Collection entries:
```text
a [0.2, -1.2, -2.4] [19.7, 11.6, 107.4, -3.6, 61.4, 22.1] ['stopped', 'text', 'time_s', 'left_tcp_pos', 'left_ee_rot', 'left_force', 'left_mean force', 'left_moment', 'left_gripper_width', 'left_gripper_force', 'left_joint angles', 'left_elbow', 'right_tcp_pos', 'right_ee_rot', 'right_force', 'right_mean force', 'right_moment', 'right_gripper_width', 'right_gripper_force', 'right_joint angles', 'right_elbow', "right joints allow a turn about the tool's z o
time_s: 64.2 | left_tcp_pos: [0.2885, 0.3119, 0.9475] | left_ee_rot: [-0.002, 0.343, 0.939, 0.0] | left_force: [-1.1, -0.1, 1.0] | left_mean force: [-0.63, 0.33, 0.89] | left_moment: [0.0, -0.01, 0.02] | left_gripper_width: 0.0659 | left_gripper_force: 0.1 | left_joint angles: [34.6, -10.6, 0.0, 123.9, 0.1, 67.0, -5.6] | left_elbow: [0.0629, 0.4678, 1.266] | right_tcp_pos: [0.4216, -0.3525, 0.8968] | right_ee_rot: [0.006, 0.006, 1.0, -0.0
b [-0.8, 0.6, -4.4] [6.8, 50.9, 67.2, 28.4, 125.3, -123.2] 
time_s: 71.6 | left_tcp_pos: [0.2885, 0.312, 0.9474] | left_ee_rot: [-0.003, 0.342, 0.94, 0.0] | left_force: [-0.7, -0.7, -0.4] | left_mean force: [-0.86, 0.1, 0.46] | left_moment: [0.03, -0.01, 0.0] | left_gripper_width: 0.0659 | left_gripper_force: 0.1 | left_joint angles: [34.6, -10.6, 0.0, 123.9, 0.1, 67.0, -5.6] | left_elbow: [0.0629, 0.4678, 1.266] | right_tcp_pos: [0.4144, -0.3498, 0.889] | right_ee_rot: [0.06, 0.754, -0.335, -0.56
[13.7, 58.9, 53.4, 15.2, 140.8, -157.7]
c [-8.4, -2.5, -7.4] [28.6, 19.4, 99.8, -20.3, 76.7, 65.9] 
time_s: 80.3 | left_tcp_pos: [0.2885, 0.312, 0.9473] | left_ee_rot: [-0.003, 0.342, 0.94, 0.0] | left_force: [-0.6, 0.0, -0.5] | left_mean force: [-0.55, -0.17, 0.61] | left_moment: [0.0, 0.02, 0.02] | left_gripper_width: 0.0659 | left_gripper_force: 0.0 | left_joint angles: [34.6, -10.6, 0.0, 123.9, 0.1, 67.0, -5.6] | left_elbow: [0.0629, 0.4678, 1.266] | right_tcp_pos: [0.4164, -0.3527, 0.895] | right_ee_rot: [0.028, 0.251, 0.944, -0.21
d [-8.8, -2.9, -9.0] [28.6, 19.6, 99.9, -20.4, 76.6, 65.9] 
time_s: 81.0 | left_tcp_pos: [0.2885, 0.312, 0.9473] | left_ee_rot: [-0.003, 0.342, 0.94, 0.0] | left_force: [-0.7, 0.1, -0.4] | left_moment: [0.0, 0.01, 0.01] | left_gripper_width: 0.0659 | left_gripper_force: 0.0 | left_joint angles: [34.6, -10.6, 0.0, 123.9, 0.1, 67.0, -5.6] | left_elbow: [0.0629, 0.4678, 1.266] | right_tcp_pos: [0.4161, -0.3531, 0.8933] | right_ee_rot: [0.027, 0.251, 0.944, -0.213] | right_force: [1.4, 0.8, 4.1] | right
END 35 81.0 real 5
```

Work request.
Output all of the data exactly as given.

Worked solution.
```text
a [0.2, -1.2, -2.4] [19.7, 11.6, 107.4, -3.6, 61.4, 22.1] ['stopped', 'text', 'time_s', 'left_tcp_pos', 'left_ee_rot', 'left_force', 'left_mean force', 'left_moment', 'left_gripper_width', 'left_gripper_force', 'left_joint angles', 'left_elbow', 'right_tcp_pos', 'right_ee_rot', 'right_force', 'right_mean force', 'right_moment', 'right_gripper_width', 'right_gripper_force', 'right_joint angles', 'right_elbow', "right joints allow a turn about the tool's z o
time_s: 64.2 | left_tcp_pos: [0.2885, 0.3119, 0.9475] | left_ee_rot: [-0.002, 0.343, 0.939, 0.0] | left_force: [-1.1, -0.1, 1.0] | left_mean force: [-0.63, 0.33, 0.89] | left_moment: [0.0, -0.01, 0.02] | left_gripper_width: 0.0659 | left_gripper_force: 0.1 | left_joint angles: [34.6, -10.6, 0.0, 123.9, 0.1, 67.0, -5.6] | left_elbow: [0.0629, 0.4678, 1.266] | right_tcp_pos: [0.4216, -0.3525, 0.8968] | right_ee_rot: [0.006, 0.006, 1.0, -0.0
b [-0.8, 0.6, -4.4] [6.8, 50.9, 67.2, 28.4, 125.3, -123.2] 
time_s: 71.6 | left_tcp_pos: [0.2885, 0.312, 0.9474] | left_ee_rot: [-0.003, 0.342, 0.94, 0.0] | left_force: [-0.7, -0.7, -0.4] | left_mean force: [-0.86, 0.1, 0.46] | left_moment: [0.03, -0.01, 0.0] | left_gripper_width: 0.0659 | left_gripper_force: 0.1 | left_joint angles: [34.6, -10.6, 0.0, 123.9, 0.1, 67.0, -5.6] | left_elbow: [0.0629, 0.4678, 1.266] | right_tcp_pos: [0.4144, -0.3498, 0.889] | right_ee_rot: [0.06, 0.754, -0.335, -0.56
[13.7, 58.9, 53.4, 15.2, 140.8, -157.7]
c [-8.4, -2.5, -7.4] [28.6, 19.4, 99.8, -20.3, 76.7, 65.9] 
time_s: 80.3 | left_tcp_pos: [0.2885, 0.312, 0.9473] | left_ee_rot: [-0.003, 0.342, 0.94, 0.0] | left_force: [-0.6, 0.0, -0.5] | left_mean force: [-0.55, -0.17, 0.61] | left_moment: [0.0, 0.02, 0.02] | left_gripper_width: 0.0659 | left_gripper_force: 0.0 | left_joint angles: [34.6, -10.6, 0.0, 123.9, 0.1, 67.0, -5.6] | left_elbow: [0.0629, 0.4678, 1.266] | right_tcp_pos: [0.4164, -0.3527, 0.895] | right_ee_rot: [0.028, 0.251, 0.944, -0.21
d [-8.8, -2.9, -9.0] [28.6, 19.6, 99.9, -20.4, 76.6, 65.9] 
time_s: 81.0 | left_tcp_pos: [0.2885, 0.312, 0.9473] | left_ee_rot: [-0.003, 0.342, 0.94, 0.0] | left_force: [-0.7, 0.1, -0.4] | left_moment: [0.0, 0.01, 0.01] | left_gripper_width: 0.0659 | left_gripper_force: 0.0 | left_joint angles: [34.6, -10.6, 0.0, 123.9, 0.1, 67.0, -5.6] | left_elbow: [0.0629, 0.4678, 1.266] | right_tcp_pos: [0.4161, -0.3531, 0.8933] | right_ee_rot: [0.027, 0.251, 0.944, -0.213] | right_force: [1.4, 0.8, 4.1] | right
END 35 81.0 real 5
```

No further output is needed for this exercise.